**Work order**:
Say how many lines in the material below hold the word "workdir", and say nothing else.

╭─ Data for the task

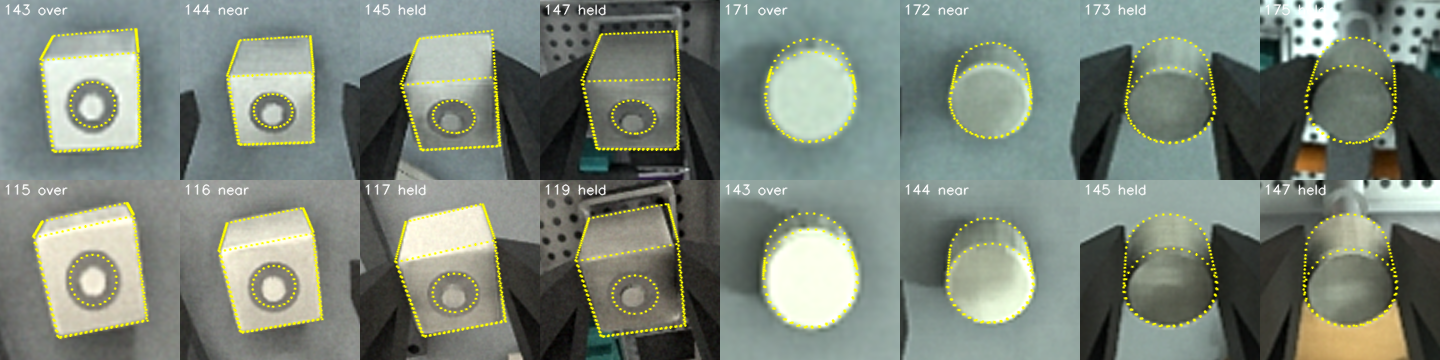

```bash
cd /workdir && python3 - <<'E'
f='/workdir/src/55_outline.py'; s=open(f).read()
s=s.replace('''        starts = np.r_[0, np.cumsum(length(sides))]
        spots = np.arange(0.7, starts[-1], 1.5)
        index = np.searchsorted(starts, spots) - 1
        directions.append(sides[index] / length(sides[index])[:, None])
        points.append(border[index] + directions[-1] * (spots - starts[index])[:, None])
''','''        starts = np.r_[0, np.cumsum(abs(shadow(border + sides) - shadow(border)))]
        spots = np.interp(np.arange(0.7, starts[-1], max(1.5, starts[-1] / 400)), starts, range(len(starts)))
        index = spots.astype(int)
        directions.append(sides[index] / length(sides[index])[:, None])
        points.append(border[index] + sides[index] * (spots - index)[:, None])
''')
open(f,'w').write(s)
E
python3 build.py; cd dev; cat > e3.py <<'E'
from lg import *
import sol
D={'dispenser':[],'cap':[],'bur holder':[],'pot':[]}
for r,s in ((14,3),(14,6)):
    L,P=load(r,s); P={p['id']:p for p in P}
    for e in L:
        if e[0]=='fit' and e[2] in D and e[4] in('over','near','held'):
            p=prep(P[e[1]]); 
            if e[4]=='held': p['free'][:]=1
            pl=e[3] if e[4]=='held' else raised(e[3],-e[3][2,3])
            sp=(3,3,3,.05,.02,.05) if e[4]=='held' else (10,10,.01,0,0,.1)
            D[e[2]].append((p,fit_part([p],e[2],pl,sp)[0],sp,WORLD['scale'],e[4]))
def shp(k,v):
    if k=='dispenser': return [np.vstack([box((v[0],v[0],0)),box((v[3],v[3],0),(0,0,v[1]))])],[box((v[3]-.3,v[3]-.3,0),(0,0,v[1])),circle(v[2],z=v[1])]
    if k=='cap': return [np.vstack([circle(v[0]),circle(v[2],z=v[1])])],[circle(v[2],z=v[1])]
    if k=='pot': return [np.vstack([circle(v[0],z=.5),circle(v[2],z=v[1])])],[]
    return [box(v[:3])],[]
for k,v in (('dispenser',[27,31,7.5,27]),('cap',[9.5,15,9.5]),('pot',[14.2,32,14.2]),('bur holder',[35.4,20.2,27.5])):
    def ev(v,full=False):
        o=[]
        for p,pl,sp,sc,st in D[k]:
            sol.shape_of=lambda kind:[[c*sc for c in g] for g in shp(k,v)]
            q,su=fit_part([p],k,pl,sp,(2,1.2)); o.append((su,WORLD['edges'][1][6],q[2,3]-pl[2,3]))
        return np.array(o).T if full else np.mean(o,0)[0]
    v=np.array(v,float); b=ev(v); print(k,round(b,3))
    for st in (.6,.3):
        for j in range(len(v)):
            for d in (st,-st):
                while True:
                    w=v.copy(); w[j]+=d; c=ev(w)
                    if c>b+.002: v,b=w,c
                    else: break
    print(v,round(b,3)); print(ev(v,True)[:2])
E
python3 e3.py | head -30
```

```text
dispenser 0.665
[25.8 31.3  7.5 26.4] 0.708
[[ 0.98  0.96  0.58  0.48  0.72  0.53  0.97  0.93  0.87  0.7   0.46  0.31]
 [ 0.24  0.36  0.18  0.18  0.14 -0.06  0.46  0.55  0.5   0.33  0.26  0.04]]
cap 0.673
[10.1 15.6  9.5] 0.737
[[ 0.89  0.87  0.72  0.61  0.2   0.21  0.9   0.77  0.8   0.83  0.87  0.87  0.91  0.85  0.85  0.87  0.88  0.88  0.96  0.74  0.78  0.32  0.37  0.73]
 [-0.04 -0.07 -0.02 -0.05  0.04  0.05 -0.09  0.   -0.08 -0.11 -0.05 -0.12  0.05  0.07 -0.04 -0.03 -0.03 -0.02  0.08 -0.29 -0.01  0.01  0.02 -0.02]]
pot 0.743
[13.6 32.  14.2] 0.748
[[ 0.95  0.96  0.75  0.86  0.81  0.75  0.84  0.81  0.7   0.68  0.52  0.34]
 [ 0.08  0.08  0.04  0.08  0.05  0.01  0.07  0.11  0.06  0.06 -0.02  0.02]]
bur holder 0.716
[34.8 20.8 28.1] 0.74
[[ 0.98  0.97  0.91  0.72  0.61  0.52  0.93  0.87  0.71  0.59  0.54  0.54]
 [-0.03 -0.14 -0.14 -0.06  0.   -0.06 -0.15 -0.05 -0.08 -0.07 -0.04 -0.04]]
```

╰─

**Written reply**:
2